A la plage

Publié le par Ding

Quittant sans regret Qinhuangdao, port industriel, je suis arrivé tôt le matin (27 décembre) à Shanghaiguan. Cette petite ville fortifiée est fameuse dans l'histoire militaire chinoise, car la montagne approche à 5 ou 6 km de la mer, laissant une étroite bande littorale qui fut longtemps le passage des invasions venues de la Mandchourie toute proche. 
 
Même s'il est assez arbitraire de parler "d'extrémité" de la grande muraille, puisque l'on en trouve des restes un peu partout, jusqu'à Hushan sur la frontière coréenne (voir Journal de Mandchourie , quatorzième jour), Shanghaiguan est classiquement réputée en être l'extrémité orientale, le lieu précis où la muraille rencontre la mer (l'extrémité occidentale étant non moins classiquement fixée à Jayuguan, au Gansu). Les derniers kilomètres de muraille avant la mer sont tout sauf impressionnants : une simple levée de terre d'une dizaine de mètres de haut, comme une vieille digue percée, comme il est assez fréquent lorsque la muraille n'est pas en montagne. Mais à 100 mètres de la mer, tout change : la restauration a fait son oeuvre et c'est une belle muraille crénelée toute neuve qui se jette dans l'océan pour les touristes. Si le spectacle est désolant quant on vient de la ville (parkings et restaurants à perte de vue), il est beaucoup plus réussi quand on vient de l'est. La plage est couverte de neige, le fond de l'anse a pris en glace et la silhouette crénelée du dernier fortin se détache en contre-jour sur les flots avec les cargos qui défilent : assez réussi.
 
Pour la ville fortifiée elle-même, je suis hélas arrivé trop tard : une rénovation-reconstruction a été menée trambour battant à partir de 2006 et le résultat est à peu près le même que sur Qianmen Dajie à Pékin : une ville du moyen âge recontruite à neuf avec ses restaurants et ses boutiques, sans intérêt. Il faut s'écarter des rues principales pour trouver quelques hutong épargnés avec leur laideur natuelle qui en fait le charme et quelques traces d'histoire ça et là. Le tout au pas de charge, car on gèle.
 
La muraille, je la retrouve un peu plus haut, là où elle part à l'assaut de la montagne (Jiao Shan), et un peu plus à l'est, à Jiumenkou. J'ai alors quitté le Hebei et me trouve dans la province du Liaoning, l'une des trois provinces de l'ancienne Mandchourie. La muraille est ici connue pour enjamber une petite rivière. Ici encore, les rénovations ont largement gâché le spectacle, mais il suffit de s'élever un peu pour retrouver une muraille authentique et escarpée. Le grand froid rend toutefois les sorties de la voiture assez brèves.
 
Au prix d'une lente déambulation vers l'ouest sur une côte très industrielle, je retraverse Qinhuangdao et arrive à Beidaihe en début d'après-midi. C'est la station balnéaire de Chine du nord, sur une belle plage mise à la mode par les Européens dans les années 1890. Diplomates et colons de Pékin et des concessions de Tianjin s'y étaient fait construire des villas. Plus récemment, Beidaihe a été célèbre pendant plsu de trente ans, car toute la nomenklatura maoïste venait y prendre ses quartiers d'été.
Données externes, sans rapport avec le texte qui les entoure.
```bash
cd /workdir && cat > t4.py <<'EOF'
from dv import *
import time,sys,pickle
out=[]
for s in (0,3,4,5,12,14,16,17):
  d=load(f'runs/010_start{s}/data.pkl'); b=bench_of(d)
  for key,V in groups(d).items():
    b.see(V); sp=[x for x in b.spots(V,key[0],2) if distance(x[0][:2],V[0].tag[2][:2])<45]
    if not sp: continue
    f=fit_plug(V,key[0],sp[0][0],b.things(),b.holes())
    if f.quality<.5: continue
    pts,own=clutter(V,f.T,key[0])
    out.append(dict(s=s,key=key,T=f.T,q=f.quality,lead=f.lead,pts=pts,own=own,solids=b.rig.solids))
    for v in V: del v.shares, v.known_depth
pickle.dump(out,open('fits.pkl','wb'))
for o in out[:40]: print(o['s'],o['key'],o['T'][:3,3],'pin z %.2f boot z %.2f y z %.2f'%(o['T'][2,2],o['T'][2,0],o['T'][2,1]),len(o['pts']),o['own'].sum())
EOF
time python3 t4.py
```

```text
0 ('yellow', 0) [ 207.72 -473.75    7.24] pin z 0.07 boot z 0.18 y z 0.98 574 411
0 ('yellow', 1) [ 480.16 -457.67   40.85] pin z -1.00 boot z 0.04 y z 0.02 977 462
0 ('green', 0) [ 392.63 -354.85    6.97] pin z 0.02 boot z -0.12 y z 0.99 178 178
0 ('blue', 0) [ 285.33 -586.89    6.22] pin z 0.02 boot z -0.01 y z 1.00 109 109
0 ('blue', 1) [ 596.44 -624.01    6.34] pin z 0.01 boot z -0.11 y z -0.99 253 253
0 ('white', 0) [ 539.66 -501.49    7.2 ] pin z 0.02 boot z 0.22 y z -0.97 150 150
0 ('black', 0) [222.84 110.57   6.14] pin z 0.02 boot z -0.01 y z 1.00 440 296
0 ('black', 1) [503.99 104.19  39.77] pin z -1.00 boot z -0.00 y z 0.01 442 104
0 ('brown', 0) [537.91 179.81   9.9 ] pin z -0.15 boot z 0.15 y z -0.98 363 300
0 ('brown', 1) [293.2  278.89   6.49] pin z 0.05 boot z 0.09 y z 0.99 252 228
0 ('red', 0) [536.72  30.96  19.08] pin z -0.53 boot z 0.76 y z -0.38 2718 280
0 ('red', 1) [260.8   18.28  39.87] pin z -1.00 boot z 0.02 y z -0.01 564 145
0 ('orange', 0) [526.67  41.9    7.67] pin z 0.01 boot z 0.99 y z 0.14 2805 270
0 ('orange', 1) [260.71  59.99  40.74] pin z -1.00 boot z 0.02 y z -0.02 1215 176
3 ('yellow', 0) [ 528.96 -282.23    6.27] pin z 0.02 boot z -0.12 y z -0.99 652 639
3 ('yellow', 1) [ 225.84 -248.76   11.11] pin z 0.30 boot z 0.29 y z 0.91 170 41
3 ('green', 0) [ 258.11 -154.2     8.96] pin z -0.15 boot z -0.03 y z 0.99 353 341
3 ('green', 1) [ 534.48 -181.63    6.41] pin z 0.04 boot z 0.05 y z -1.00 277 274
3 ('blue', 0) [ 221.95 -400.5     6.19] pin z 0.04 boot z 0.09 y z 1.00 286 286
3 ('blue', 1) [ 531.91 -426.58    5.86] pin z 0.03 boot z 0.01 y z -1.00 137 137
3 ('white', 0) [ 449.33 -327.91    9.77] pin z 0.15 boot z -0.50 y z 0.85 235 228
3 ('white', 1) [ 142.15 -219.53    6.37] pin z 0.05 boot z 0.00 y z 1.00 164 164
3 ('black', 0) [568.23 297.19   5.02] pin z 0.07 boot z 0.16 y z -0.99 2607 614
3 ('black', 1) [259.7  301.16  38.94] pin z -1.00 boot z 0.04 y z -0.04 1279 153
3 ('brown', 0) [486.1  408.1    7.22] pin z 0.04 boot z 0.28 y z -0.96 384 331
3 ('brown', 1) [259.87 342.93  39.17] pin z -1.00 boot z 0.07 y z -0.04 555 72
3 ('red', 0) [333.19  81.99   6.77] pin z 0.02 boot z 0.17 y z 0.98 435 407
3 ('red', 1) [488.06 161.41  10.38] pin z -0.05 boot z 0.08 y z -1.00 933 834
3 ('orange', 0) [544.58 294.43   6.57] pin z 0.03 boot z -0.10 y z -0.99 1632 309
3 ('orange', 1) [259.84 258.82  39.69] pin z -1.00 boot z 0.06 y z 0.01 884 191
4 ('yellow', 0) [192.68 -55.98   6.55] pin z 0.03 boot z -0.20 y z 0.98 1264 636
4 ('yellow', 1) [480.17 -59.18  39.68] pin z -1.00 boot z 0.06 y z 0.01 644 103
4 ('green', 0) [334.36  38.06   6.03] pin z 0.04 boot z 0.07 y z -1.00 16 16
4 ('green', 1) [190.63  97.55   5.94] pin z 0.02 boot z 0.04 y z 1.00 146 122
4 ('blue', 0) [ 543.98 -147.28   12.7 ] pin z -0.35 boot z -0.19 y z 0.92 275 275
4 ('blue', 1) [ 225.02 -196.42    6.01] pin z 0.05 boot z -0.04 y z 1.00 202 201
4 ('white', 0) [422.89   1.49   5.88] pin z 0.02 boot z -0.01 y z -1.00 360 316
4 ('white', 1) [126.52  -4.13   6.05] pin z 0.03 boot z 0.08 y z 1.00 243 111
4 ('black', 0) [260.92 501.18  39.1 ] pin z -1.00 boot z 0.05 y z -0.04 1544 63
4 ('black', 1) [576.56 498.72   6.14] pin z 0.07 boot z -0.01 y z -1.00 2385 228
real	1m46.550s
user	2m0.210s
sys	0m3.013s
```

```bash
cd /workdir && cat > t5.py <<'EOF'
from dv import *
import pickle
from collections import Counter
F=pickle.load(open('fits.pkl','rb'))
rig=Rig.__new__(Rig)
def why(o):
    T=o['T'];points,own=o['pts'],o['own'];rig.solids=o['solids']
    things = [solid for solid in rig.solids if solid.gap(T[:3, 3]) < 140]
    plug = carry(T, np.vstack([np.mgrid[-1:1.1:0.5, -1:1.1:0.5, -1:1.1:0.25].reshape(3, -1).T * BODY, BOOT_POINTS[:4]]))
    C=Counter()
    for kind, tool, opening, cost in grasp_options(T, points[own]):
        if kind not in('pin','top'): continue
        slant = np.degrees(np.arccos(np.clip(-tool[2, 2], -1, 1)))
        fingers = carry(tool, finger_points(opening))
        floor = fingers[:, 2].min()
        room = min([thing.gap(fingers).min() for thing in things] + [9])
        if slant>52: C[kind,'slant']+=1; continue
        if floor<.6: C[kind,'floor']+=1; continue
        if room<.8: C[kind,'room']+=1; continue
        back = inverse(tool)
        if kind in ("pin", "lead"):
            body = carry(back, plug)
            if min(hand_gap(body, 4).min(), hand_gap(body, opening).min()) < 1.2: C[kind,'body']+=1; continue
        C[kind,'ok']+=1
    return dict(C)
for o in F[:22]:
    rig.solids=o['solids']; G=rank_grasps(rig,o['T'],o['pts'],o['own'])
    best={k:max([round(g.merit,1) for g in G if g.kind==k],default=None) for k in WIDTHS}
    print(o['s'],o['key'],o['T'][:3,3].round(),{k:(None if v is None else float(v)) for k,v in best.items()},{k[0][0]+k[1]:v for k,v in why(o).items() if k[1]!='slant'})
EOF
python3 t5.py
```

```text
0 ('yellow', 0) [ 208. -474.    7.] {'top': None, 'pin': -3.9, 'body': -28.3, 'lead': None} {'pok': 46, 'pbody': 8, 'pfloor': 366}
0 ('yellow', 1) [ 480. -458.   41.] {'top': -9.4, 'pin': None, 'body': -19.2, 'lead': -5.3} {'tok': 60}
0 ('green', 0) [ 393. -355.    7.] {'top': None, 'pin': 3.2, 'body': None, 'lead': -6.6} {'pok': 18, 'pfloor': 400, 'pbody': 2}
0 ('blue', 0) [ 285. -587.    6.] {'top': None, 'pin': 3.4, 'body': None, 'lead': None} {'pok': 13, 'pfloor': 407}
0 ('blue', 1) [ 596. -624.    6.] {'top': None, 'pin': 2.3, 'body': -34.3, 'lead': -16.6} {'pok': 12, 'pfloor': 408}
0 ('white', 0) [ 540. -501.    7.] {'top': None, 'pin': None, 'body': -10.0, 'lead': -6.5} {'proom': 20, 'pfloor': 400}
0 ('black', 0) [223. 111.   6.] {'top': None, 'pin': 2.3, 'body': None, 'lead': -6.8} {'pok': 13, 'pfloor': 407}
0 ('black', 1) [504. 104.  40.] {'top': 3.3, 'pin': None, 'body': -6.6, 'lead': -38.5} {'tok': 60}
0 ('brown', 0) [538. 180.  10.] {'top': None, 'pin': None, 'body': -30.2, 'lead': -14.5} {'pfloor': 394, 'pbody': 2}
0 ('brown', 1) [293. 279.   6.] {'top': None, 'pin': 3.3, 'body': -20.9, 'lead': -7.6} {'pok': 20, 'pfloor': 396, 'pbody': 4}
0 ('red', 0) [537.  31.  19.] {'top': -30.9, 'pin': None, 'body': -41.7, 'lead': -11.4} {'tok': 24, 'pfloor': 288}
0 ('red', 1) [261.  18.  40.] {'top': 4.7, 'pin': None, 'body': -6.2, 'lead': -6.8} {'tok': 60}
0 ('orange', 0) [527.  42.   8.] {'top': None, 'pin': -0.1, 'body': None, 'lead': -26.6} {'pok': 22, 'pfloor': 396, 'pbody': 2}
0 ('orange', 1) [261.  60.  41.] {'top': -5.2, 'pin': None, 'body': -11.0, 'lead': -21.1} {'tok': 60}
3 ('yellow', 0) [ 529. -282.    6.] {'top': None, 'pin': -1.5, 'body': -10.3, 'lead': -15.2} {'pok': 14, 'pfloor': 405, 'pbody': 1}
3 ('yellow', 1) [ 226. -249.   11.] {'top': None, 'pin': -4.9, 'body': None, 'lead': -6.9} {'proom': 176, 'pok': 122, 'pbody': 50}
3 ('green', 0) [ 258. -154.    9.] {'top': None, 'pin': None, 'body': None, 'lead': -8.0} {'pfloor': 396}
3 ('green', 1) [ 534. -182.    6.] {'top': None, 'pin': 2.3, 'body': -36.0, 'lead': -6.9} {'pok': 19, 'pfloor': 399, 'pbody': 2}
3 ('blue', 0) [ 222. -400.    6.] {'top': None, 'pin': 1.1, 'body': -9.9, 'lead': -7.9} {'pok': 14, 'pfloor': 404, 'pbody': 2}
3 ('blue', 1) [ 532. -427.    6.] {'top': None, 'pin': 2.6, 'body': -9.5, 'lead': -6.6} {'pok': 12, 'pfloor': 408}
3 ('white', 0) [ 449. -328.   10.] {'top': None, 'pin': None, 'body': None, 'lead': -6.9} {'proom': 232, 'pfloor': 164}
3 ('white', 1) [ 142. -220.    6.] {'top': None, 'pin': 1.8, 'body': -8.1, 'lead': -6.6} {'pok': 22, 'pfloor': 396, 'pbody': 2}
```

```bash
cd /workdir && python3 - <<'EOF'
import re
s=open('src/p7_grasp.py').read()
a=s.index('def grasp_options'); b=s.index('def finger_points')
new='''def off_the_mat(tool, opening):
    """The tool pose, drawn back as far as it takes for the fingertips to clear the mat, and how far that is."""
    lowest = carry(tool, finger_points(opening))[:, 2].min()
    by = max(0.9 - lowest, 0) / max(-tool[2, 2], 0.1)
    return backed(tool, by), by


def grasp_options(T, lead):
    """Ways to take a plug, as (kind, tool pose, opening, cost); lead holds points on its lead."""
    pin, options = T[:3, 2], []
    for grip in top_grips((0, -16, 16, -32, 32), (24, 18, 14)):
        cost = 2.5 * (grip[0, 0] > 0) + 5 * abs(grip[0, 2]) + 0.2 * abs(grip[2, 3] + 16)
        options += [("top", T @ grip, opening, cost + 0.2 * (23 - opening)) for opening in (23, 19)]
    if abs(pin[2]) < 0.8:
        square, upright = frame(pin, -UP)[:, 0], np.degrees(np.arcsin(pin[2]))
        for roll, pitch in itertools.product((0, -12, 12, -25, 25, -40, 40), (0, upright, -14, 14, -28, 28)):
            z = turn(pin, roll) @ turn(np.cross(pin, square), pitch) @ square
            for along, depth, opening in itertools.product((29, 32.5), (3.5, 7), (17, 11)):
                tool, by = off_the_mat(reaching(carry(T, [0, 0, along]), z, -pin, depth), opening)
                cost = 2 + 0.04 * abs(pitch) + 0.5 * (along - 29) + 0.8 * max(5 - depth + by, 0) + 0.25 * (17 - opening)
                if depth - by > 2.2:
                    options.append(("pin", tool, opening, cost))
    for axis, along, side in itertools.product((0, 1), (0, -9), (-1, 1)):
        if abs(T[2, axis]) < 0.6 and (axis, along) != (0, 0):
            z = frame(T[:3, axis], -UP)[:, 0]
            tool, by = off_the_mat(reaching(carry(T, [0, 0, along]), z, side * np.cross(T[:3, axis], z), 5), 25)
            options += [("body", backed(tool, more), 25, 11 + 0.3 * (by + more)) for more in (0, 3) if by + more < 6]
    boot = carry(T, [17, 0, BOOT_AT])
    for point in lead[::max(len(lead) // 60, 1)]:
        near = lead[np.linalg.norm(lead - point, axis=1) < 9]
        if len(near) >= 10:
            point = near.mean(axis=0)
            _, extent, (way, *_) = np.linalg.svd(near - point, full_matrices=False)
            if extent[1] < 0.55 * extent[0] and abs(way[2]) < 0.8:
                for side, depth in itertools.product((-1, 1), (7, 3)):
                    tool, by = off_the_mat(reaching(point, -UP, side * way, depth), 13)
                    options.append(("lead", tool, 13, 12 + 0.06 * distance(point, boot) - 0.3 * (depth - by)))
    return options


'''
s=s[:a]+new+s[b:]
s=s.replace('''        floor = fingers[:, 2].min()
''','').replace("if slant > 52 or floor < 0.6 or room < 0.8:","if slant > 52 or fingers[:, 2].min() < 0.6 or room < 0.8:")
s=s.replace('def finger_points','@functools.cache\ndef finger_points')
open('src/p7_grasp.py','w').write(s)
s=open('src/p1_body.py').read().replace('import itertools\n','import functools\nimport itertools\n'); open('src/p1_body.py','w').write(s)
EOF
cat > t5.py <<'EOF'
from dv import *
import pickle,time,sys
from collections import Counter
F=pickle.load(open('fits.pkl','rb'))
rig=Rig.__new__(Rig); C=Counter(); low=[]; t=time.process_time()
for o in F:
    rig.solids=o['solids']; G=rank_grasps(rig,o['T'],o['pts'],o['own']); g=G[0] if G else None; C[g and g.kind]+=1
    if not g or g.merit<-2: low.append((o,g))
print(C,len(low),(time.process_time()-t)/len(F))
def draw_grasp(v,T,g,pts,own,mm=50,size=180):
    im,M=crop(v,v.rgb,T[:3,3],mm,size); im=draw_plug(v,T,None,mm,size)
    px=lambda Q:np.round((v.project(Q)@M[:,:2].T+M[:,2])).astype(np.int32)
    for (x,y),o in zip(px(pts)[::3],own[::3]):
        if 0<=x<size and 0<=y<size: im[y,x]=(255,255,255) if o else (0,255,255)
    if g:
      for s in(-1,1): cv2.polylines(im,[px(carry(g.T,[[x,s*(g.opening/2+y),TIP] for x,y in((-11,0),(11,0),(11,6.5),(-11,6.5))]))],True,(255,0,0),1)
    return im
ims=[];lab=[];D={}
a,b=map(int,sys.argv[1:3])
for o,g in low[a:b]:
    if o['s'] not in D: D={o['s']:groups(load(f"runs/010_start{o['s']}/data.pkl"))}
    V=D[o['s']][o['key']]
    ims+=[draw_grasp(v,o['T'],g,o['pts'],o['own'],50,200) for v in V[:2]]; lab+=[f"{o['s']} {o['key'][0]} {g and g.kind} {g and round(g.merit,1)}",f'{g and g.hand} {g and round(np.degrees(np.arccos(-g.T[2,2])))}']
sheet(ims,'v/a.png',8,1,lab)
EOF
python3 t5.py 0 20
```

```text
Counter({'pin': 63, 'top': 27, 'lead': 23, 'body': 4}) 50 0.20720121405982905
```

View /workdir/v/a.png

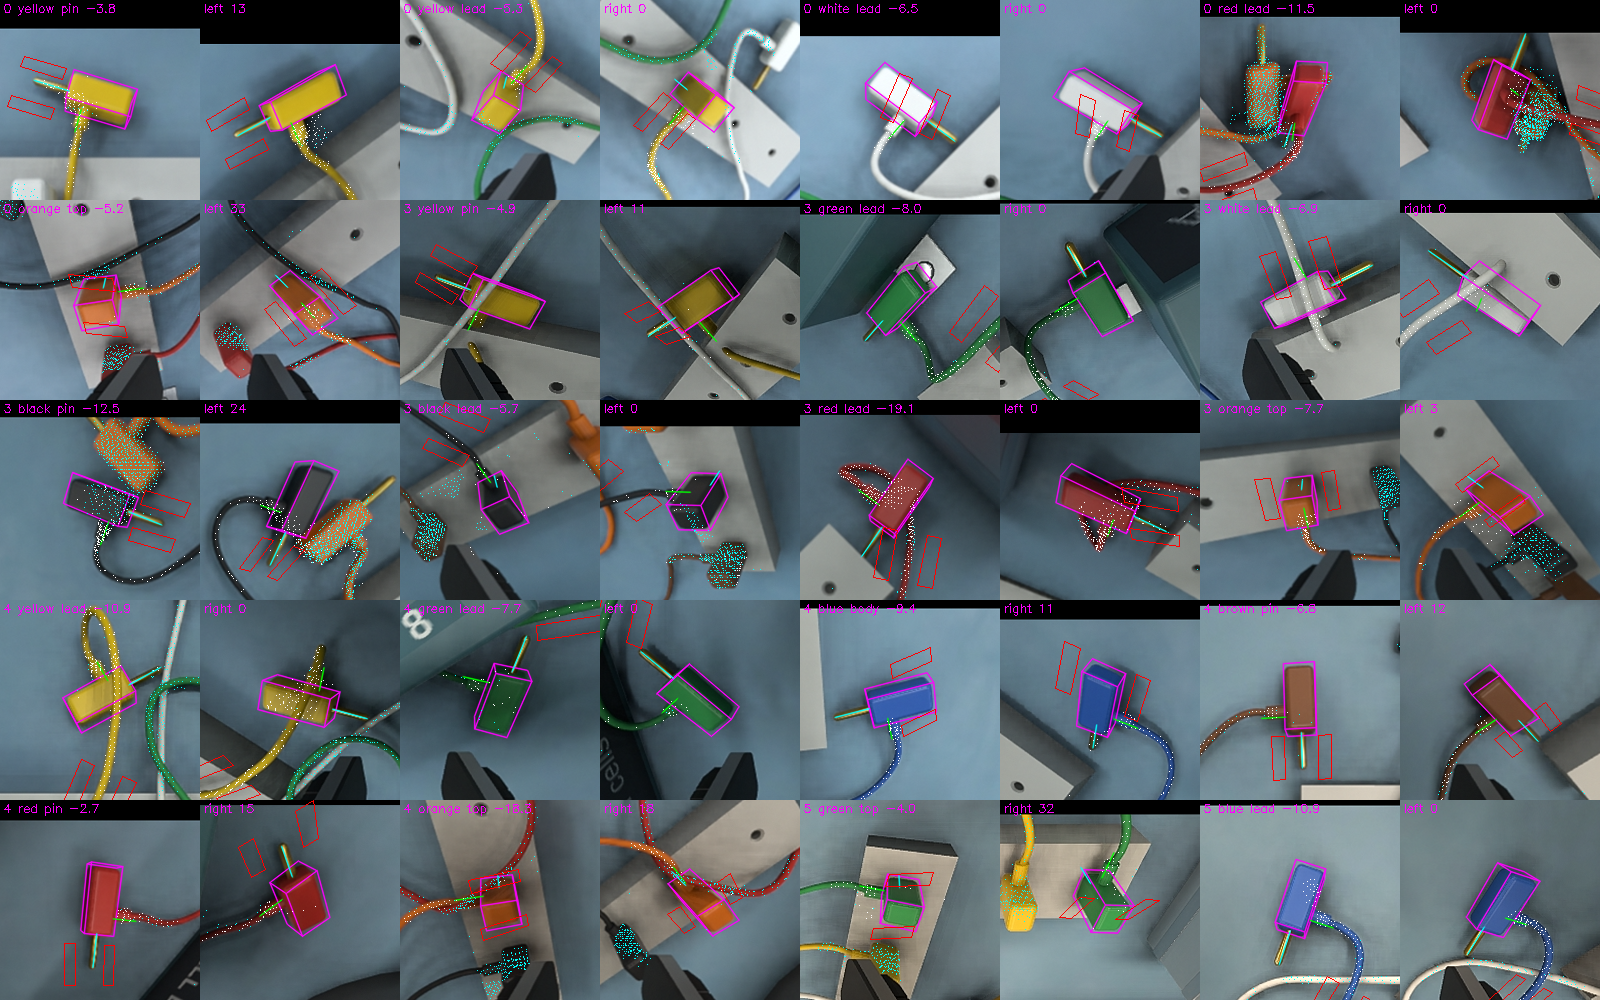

Dans de vastes villas sous les pins au bord du Golfe de Bohai, Mao et les dignitaires venaient passer l'été en se distrayant sans cesser de gouverner l'Empire. Une savante hiérarchie du pouvoir régissait la plage et les villas des dirigeants, protégés du commun des mortels par une sécurité stricte. Du coup, les diplomates s'installaient aussi dans cette petite capitale d'été (il existe encore une "guesthouse diplomatique") et les dignitaires étrangers en visite en Chine devaient faire le voyage pour être reçus. Tout ceci a pris fin il y a une douzaine d'années, lorsqu'un premier ministre soucieux d'efficacité (le même qui fit adhérer la Chine à l'OMC) mit fin à cette transhumance estivale et décida que le siège du pouvoir ne quitterait plus Pékin, été ou pas.
 
Beidaihe n'est donc plus un lieu de pouvoir mais les touristes chinois s'y pressent, l'été du moins. L'hiver, la plage est toujours belle avec ses rochers frangés de glace, mais la ville est vide. Les Chinois riches prenant désormais l'avion pour Hainan ou pour les mers du sud, Beidaihe avec ses hôtels fatigués et ses maisons de repos pour cadres méritants accuse un peu son âge. les touristes russes l'appécient sans doute, car de très nombreuses enseignes sont bilingues, chinois et russes. Du coup, avec les pins, on se croirait un peu en Crimée.